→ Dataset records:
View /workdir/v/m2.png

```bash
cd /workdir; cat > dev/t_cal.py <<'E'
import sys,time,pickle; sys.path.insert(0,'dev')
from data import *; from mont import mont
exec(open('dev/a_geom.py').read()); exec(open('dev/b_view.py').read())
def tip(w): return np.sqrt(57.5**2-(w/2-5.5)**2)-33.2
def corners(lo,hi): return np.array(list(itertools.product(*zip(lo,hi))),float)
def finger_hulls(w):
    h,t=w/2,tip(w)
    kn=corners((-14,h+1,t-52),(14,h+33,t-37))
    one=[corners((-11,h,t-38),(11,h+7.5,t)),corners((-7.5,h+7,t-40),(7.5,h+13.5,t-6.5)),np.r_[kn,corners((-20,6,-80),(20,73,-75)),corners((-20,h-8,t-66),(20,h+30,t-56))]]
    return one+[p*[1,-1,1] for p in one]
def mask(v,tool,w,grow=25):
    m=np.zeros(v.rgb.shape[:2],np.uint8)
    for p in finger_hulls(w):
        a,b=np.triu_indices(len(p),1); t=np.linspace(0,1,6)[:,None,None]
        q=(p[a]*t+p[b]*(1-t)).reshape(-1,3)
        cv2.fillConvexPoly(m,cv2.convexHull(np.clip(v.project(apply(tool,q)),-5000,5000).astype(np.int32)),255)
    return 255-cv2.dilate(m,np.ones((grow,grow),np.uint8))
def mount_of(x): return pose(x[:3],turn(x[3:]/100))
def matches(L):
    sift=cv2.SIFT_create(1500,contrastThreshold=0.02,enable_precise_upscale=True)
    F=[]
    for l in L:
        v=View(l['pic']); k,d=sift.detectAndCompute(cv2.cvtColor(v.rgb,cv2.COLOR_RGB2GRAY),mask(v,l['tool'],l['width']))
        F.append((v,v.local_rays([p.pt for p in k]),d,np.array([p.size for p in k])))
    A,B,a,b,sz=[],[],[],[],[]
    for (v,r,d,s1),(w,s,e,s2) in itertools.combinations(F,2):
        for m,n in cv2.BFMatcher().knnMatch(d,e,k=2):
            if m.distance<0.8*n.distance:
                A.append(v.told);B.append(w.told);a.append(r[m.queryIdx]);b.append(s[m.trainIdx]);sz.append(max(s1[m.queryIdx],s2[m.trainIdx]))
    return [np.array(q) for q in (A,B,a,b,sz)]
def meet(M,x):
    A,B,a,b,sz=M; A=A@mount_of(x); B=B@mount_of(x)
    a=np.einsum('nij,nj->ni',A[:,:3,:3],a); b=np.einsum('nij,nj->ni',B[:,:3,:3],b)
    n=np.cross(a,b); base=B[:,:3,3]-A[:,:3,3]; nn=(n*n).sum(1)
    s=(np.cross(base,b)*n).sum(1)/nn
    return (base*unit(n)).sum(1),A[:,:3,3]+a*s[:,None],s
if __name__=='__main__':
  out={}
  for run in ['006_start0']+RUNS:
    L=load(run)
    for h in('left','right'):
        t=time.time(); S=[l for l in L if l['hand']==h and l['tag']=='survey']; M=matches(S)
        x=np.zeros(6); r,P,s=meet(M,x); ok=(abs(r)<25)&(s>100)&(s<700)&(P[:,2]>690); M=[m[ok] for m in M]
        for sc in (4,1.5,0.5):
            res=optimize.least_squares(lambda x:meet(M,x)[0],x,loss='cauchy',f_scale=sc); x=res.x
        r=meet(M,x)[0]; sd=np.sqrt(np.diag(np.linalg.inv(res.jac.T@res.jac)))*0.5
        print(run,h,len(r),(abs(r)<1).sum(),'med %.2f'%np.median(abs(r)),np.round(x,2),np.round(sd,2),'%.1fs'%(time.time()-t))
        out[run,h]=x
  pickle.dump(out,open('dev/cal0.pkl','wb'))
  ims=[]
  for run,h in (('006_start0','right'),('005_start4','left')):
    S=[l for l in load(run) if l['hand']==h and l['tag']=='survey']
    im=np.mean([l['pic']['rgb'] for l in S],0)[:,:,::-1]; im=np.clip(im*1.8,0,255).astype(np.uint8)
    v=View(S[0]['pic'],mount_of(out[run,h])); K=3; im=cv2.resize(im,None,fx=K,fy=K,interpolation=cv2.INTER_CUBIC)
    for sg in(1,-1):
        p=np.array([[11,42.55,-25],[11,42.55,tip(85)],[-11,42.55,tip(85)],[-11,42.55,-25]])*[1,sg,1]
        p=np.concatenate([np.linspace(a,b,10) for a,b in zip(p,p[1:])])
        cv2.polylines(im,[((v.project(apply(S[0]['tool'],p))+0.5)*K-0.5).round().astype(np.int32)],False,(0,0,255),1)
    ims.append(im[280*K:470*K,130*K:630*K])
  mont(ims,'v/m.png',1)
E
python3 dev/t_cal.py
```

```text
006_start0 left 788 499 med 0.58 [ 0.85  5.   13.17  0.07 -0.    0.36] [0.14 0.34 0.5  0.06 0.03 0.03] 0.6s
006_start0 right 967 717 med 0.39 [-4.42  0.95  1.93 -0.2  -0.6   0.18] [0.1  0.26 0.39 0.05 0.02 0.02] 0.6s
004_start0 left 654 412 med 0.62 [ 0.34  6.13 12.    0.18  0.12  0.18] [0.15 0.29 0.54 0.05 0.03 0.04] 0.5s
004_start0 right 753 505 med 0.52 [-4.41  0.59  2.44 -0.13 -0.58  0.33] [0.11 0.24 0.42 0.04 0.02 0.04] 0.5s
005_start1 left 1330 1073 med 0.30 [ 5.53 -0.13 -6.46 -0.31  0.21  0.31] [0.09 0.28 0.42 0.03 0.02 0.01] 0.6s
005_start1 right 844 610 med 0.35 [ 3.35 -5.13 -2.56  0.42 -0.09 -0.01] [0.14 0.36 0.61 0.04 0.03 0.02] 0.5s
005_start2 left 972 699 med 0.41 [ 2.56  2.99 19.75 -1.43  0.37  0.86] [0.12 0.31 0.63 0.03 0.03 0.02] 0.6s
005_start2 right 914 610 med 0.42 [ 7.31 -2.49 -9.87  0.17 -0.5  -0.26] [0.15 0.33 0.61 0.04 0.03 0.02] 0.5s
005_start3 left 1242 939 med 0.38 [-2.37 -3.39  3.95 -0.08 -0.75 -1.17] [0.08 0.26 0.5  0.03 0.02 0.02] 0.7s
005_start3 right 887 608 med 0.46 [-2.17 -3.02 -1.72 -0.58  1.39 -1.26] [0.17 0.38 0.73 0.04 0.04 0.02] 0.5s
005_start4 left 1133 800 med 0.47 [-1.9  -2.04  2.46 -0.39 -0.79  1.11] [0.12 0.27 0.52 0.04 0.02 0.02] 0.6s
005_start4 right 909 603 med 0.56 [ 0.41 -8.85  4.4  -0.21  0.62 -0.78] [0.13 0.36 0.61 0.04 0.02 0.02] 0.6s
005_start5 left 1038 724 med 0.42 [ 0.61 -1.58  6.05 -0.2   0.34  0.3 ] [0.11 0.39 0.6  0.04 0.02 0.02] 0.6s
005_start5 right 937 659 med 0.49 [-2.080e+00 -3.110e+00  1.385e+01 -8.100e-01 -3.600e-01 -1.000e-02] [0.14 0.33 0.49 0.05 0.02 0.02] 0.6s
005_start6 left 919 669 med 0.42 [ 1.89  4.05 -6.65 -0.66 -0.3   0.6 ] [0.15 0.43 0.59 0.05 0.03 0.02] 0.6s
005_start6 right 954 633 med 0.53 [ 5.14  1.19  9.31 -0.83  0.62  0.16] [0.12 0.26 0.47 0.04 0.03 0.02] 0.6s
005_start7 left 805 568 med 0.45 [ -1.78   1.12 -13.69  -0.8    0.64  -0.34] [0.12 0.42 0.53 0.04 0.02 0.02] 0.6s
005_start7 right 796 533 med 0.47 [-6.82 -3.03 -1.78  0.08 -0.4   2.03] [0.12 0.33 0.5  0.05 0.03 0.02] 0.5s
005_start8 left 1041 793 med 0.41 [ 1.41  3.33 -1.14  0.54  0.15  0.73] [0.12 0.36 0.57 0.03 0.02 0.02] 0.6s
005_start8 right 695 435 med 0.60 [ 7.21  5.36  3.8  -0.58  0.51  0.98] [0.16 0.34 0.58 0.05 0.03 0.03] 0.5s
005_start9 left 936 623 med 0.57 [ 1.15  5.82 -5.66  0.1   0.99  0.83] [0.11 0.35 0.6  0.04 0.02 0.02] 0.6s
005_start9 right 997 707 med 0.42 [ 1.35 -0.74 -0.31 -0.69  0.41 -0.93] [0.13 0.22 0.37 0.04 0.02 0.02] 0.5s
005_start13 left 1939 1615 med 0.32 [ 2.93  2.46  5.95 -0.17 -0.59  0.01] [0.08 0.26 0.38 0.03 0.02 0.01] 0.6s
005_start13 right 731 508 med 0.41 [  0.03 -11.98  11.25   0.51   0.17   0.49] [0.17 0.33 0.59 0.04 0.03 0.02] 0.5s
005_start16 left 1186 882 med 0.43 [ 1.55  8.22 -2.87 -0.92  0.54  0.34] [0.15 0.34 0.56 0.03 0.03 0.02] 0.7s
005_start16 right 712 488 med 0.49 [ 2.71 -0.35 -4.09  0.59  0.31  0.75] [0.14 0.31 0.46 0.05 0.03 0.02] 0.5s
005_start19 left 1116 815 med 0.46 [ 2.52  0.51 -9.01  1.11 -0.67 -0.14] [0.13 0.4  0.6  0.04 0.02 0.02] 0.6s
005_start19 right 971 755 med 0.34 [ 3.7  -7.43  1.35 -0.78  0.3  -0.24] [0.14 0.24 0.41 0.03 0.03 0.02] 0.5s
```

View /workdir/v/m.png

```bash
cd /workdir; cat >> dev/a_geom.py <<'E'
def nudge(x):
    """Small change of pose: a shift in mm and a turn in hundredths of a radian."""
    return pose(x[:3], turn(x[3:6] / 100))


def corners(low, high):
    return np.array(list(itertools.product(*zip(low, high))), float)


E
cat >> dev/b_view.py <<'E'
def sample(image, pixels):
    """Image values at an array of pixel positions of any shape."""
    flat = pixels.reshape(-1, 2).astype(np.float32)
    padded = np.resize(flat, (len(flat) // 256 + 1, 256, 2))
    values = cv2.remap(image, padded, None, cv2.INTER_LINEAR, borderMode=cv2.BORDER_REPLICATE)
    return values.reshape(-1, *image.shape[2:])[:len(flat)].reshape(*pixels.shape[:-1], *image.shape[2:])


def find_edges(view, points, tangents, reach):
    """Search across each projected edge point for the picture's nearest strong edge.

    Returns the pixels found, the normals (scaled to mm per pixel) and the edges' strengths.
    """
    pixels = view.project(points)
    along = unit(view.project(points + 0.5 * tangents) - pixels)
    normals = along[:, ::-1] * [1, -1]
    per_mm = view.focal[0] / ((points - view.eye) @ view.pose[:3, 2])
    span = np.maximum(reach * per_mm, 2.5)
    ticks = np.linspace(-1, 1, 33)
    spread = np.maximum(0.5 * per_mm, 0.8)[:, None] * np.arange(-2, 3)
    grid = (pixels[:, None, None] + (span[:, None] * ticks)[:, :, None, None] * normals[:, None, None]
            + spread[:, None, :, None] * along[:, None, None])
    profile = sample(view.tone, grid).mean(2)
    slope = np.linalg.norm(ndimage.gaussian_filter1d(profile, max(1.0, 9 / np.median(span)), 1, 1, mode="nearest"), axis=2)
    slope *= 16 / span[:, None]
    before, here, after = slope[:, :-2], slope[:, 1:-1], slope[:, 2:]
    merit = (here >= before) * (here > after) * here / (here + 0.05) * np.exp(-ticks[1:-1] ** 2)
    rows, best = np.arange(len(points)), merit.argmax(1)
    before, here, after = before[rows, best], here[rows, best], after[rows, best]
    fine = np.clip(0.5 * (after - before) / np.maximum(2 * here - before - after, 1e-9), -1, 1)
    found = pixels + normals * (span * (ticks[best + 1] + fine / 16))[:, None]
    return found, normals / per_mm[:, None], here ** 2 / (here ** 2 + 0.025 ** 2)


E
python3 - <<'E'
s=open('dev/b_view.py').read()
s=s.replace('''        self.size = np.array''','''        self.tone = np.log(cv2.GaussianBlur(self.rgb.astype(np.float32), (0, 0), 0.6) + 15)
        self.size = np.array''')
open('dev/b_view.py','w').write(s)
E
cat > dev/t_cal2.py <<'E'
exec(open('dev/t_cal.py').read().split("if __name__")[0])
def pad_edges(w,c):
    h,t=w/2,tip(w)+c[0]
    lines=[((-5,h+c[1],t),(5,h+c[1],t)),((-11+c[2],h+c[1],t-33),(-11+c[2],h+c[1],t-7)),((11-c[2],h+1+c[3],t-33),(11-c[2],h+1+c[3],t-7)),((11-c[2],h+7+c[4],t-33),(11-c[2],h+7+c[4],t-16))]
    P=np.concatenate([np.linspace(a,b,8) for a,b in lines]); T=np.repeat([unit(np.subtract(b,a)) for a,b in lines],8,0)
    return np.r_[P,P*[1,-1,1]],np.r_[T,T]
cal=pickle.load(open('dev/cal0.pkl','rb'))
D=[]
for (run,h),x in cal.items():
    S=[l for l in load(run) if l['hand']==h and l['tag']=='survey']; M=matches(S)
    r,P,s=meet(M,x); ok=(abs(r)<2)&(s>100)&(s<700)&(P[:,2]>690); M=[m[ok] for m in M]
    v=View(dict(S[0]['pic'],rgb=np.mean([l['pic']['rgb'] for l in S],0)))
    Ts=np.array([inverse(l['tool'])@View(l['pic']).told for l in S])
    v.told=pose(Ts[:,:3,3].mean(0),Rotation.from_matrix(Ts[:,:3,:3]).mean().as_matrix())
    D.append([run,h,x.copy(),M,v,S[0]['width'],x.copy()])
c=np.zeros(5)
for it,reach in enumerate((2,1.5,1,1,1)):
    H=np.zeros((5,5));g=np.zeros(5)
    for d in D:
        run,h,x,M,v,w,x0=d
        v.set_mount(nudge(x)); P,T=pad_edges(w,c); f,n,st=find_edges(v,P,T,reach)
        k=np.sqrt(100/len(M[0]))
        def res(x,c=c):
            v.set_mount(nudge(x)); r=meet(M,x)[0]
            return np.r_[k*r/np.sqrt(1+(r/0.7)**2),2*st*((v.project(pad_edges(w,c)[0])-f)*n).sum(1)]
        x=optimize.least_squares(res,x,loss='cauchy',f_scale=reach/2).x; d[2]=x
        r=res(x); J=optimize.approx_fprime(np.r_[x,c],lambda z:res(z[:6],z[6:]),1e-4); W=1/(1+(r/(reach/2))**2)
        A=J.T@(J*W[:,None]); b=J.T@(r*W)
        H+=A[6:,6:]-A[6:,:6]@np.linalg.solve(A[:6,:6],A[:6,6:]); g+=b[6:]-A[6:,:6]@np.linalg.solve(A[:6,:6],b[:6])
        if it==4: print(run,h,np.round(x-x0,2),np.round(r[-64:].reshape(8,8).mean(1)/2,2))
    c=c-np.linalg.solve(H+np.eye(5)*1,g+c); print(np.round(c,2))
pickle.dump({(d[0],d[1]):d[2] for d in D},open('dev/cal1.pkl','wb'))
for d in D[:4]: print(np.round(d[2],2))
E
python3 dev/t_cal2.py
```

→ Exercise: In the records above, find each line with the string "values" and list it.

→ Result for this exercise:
    """Image values at an array of pixel positions of any shape."""
    values = cv2.remap(image, padded, None, cv2.INTER_LINEAR, borderMode=cv2.BORDER_REPLICATE)
    return values.reshape(-1, *image.shape[2:])[:len(flat)].reshape(*pixels.shape[:-1], *image.shape[2:])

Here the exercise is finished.